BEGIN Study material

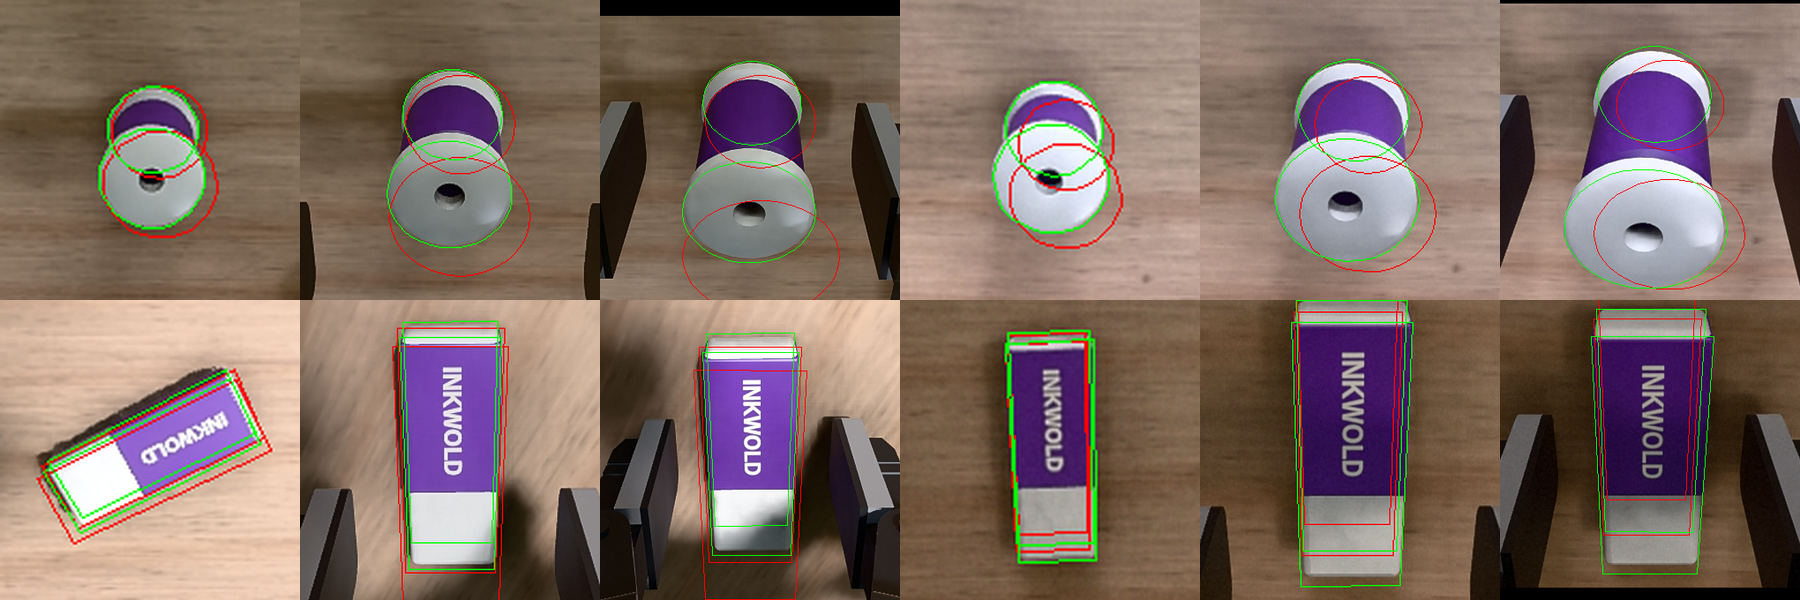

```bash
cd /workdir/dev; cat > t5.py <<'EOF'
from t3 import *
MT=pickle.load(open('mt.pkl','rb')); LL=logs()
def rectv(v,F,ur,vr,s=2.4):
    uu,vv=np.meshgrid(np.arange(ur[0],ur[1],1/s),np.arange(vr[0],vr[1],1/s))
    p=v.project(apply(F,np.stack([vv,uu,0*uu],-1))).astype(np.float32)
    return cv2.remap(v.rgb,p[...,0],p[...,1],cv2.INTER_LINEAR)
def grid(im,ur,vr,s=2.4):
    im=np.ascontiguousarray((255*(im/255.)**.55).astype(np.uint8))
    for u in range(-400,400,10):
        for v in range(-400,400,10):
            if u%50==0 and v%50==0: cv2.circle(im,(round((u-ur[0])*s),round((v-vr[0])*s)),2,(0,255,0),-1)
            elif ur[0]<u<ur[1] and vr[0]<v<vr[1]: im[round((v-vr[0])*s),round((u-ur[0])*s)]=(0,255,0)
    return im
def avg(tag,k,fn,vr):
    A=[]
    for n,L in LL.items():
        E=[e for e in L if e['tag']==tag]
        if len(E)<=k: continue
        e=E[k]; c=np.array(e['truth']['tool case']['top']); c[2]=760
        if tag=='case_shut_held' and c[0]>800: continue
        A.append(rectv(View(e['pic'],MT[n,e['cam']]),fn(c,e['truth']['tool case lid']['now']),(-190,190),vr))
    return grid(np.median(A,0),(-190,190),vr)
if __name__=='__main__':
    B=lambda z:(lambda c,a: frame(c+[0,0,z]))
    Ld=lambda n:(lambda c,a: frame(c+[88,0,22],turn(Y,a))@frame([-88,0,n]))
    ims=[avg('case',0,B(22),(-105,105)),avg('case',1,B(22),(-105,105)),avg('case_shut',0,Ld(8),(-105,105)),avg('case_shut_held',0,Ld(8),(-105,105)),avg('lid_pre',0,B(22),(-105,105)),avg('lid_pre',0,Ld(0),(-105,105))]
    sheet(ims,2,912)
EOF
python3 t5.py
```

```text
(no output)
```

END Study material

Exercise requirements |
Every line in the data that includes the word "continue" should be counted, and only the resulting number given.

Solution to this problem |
2